My most memorable dance do by far though, is still the Times party in Hyderabad. Not for the music or ‘crowd’ per se, but definitely the company and again, a great dance partner. Needless to add, the time of year made it even more fun. I had read somewhere a couple of years ago in a celeb interview that this chap wouldn't sleep the 24 hours of his birthday. And I thought, what could be more precious than just doing nothing on your birthday. But my 26th was to be a novel experience. 300 people at a 5 star hotel banquet, free booze and food and the girl’s birthday was announced by none other than her mad cracker friend-chauffer-neighbour-colleague-and what not. I also discovered that one can have the most unlikely colleagues around. So Santosh, who happened to be one of the few people who joined the same or next day that I joined, and the only chap from sales who I was friends with back then, turned out to be a great dancer. Again, someone who had trained.

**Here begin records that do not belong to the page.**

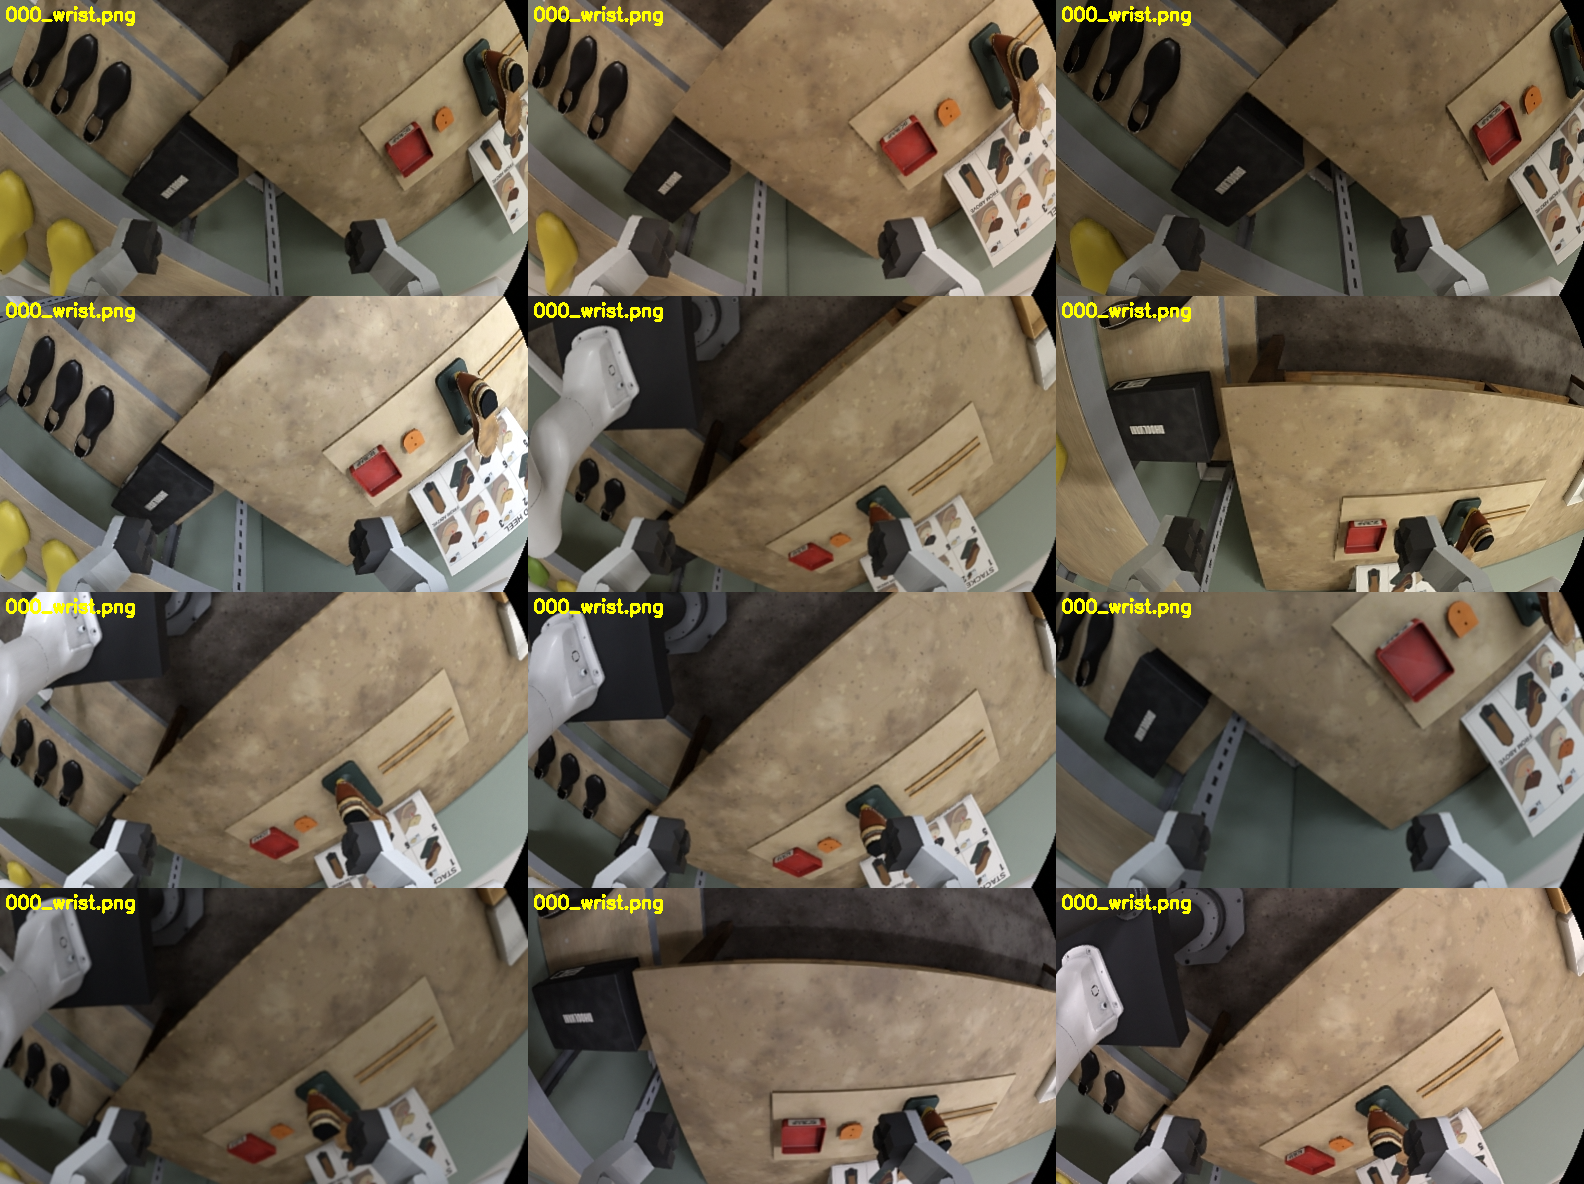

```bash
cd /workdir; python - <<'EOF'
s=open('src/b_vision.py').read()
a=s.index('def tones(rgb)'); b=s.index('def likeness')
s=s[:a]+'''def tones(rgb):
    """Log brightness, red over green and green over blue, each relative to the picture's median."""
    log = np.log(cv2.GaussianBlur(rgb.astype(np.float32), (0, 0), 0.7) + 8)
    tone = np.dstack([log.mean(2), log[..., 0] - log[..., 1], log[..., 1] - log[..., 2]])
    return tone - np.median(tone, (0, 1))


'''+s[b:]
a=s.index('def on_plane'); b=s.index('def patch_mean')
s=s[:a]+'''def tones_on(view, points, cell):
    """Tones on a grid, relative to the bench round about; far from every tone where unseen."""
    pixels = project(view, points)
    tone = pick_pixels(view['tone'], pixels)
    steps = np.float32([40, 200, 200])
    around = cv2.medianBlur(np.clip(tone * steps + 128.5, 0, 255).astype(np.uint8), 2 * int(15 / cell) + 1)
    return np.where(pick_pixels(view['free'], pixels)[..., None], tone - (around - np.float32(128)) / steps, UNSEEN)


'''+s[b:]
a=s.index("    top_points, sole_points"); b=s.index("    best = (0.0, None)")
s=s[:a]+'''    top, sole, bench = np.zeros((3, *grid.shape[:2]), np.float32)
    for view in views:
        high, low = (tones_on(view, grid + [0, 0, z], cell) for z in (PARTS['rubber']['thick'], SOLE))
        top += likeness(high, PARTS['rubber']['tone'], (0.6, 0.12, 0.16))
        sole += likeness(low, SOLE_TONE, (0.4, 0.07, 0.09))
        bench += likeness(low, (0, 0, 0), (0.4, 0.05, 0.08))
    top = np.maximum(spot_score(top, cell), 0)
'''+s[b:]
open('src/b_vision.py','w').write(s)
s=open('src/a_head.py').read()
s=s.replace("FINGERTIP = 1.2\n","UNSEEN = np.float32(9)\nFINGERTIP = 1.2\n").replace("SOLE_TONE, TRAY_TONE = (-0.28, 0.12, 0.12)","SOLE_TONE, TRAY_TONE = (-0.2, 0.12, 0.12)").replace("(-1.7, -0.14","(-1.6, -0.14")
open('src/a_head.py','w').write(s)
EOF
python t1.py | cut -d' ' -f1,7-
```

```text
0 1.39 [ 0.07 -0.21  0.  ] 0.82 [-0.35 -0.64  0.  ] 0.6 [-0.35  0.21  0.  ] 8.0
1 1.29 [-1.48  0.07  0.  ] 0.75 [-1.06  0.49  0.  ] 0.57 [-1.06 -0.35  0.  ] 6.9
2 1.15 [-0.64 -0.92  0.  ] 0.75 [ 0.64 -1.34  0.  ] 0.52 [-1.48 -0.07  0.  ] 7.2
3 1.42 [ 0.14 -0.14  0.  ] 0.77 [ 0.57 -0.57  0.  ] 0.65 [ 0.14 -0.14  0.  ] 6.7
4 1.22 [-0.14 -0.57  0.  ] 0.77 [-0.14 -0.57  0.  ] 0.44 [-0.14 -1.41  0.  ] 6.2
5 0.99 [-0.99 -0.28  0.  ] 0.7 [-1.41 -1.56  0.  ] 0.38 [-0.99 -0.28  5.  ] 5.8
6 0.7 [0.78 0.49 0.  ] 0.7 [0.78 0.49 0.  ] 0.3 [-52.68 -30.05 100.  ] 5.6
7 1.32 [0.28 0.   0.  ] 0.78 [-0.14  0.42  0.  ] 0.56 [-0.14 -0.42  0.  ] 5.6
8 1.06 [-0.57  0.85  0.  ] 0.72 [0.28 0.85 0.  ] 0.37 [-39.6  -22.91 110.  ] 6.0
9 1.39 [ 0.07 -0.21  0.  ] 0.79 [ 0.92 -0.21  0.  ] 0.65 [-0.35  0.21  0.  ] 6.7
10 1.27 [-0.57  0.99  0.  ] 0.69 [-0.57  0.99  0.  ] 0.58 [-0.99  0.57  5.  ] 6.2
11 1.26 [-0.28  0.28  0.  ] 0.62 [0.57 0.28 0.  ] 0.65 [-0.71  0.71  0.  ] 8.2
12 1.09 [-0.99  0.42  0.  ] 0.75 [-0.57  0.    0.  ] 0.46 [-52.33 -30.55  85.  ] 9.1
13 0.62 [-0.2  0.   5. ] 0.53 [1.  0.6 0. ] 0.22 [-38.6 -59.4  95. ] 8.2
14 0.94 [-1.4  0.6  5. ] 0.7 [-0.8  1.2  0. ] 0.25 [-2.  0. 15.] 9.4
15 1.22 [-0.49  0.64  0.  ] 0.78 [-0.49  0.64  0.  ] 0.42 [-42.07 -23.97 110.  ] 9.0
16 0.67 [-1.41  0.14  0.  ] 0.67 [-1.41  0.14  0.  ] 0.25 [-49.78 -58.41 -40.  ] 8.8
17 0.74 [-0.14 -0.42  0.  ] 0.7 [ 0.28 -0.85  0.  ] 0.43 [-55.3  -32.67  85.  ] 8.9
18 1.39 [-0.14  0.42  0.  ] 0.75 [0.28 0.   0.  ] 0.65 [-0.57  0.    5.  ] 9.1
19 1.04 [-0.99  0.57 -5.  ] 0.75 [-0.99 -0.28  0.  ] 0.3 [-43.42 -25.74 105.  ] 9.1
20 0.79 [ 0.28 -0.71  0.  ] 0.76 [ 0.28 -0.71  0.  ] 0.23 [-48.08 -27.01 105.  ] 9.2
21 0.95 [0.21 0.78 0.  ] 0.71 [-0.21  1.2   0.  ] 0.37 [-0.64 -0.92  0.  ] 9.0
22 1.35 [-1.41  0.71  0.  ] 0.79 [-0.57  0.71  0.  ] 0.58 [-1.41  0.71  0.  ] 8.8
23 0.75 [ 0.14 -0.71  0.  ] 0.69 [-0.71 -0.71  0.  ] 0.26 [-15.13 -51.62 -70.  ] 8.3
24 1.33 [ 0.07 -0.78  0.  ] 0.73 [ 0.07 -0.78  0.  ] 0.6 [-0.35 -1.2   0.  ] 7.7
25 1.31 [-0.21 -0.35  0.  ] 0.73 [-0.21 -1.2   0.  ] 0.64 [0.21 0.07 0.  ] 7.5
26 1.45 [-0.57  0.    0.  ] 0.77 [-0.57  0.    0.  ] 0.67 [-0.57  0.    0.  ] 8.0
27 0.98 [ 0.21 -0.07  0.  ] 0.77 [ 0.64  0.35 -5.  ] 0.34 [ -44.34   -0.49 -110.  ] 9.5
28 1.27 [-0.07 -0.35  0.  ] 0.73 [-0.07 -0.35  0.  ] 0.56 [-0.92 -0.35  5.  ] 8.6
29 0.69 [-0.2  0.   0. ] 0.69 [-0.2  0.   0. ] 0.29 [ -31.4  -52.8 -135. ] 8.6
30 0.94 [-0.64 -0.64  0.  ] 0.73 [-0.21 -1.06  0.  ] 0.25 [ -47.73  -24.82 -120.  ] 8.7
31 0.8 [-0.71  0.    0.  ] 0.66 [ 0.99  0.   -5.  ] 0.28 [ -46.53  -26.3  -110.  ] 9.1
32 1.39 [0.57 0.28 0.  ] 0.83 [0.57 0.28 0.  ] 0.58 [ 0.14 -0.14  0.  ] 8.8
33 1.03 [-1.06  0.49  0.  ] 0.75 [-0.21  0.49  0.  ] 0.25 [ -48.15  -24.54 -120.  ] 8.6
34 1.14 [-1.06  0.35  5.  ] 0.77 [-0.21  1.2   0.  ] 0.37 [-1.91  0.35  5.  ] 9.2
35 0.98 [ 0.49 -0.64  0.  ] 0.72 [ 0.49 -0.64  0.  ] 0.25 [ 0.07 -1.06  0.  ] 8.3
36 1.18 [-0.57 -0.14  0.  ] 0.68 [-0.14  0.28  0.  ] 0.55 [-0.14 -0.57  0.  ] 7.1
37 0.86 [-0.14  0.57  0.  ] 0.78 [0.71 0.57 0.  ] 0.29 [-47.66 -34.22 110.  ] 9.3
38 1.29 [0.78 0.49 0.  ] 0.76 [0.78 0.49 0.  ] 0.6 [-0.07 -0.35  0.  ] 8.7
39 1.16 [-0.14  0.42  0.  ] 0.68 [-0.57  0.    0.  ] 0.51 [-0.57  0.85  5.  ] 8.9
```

When I left Hyderabad for Bombay, I thought this is it: the end of all the frolic and fun of dancing. But Harshil and gang positively kidnapped me to Sutra for a night out. Not only did I discover potential for fun, but also met a girl I now call friend. That night wasn’t just about dancing because I needed music, but also about unwinding. I realised yet again, that dancing isn’t about tiring oneself out, but regaining some of that lost life. What still remains a cherished dance is the one with Abhishek at Salt n Pepper (I think) afterhours. The resto owner was nice enough to put a great song and allow us our little quirk. Despite the limited space and for them to almost shut for the night, we were given the time and leisure of moving to a tune, smiling, forgetting, remembering.
So you see, it is just too predictable that Navratri comes each year at this pre-designated time and lasts a certain set of days and dictates that you wear only a certain kind’a clothes and make up and jewellery. There is none of that last minute dilly-dallying of red dress or black, or gold danglers or matching stones, or stilettoes or wedges. Because really, the joy of dancing came from looking forward to an opportunity that presented itself at the most unlikely times!